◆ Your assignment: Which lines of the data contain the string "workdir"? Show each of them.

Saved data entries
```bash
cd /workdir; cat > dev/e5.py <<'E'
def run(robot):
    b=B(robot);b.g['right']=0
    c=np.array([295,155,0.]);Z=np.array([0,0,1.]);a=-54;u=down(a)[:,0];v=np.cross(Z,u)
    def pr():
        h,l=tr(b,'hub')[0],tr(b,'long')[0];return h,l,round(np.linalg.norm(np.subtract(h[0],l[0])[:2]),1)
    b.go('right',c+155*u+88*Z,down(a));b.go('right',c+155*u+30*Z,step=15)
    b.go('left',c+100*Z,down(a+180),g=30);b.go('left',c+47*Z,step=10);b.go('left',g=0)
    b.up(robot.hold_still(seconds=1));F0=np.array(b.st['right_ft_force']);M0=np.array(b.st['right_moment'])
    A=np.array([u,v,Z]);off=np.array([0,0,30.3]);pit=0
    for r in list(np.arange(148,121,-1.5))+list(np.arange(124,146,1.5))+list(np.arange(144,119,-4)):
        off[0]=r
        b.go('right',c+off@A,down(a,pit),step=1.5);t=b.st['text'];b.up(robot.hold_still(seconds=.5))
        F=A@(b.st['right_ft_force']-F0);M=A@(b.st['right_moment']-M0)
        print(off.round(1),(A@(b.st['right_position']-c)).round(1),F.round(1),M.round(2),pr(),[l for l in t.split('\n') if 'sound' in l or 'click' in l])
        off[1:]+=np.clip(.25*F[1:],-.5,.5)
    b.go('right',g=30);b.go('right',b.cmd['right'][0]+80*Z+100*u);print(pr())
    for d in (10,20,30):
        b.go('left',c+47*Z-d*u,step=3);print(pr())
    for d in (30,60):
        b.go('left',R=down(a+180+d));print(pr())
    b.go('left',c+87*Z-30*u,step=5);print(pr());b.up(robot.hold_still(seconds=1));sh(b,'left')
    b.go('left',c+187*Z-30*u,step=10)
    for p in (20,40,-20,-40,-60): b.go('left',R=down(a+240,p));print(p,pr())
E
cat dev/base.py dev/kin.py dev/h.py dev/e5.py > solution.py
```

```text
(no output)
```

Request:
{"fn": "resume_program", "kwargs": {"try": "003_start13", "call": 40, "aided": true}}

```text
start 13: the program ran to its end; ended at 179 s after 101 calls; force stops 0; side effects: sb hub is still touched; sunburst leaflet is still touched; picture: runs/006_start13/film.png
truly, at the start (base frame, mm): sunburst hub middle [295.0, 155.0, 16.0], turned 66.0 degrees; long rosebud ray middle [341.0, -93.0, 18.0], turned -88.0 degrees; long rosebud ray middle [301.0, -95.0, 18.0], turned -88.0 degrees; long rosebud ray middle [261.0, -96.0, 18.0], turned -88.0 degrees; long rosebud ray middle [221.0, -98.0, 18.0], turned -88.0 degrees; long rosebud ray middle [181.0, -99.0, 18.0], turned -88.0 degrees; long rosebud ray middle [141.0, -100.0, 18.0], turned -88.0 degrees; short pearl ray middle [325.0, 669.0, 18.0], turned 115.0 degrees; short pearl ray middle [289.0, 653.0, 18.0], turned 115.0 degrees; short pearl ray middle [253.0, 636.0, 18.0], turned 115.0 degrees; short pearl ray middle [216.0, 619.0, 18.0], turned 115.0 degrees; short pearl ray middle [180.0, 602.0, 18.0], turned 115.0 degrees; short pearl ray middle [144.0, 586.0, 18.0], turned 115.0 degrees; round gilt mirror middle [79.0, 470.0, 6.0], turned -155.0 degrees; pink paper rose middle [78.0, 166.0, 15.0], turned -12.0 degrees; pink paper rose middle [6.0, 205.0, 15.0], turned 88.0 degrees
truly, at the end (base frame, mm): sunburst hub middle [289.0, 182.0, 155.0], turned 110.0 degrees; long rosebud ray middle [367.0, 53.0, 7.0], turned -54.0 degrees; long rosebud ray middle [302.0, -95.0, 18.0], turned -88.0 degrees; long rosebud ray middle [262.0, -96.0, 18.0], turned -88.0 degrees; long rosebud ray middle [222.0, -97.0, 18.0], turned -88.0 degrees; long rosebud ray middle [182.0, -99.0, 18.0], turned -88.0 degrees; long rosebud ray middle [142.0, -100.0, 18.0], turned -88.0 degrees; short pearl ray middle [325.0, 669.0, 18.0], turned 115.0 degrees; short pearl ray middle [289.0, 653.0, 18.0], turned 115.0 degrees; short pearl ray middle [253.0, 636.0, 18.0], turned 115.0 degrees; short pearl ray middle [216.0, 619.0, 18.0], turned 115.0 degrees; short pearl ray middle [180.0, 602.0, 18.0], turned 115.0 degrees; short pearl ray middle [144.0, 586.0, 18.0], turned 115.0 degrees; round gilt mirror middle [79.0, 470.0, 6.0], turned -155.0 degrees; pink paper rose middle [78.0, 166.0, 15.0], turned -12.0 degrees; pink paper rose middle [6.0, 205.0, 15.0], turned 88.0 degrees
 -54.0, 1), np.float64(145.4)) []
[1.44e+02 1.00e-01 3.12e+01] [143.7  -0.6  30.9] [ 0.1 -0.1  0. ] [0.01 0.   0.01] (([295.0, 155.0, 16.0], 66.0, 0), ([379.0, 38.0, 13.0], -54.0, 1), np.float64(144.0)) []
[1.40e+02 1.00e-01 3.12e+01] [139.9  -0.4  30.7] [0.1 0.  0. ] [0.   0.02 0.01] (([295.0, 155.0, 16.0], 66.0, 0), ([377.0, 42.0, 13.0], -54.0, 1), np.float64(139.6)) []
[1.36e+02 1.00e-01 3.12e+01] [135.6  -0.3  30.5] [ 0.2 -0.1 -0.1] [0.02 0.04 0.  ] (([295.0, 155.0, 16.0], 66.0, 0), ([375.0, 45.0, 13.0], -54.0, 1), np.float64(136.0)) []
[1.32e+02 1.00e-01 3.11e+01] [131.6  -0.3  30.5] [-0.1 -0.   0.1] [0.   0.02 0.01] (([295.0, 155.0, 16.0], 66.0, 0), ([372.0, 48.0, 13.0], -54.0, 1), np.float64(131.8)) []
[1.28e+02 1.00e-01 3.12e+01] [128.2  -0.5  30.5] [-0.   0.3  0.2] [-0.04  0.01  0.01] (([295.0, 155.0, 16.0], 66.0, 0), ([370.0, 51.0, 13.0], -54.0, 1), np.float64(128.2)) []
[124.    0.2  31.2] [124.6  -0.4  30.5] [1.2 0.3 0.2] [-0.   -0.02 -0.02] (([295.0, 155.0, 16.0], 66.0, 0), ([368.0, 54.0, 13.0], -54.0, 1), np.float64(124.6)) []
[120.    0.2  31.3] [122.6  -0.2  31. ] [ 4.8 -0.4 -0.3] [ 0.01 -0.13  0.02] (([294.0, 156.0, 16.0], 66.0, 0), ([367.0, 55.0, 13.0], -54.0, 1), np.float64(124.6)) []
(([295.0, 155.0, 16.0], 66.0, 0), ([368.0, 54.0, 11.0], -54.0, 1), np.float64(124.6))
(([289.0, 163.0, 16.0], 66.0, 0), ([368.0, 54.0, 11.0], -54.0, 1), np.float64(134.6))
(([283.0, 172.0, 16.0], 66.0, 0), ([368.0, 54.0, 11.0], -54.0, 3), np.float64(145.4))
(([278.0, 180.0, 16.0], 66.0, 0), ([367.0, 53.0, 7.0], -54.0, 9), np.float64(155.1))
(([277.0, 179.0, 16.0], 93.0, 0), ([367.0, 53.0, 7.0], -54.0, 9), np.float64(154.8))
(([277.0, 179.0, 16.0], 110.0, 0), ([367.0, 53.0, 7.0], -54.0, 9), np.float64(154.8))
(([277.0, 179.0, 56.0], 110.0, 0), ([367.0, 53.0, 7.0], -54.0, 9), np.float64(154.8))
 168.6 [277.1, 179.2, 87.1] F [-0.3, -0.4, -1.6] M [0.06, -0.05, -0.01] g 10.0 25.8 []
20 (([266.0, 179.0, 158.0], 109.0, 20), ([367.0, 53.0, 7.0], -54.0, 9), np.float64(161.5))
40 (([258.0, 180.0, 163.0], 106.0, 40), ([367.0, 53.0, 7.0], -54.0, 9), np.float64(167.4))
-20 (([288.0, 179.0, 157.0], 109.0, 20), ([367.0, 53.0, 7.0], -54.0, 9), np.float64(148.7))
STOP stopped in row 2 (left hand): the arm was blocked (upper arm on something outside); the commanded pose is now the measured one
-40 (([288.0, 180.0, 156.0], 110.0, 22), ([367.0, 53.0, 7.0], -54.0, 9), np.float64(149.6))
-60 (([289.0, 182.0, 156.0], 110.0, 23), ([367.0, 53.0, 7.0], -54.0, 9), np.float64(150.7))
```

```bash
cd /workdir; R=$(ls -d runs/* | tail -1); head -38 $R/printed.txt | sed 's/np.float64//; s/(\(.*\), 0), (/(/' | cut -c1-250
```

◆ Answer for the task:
cd /workdir; cat > dev/e5.py <<'E'
cd /workdir; R=$(ls -d runs/* | tail -1); head -38 $R/printed.txt | sed 's/np.float64//; s/(\(.*\), 0), (/(/' | cut -c1-250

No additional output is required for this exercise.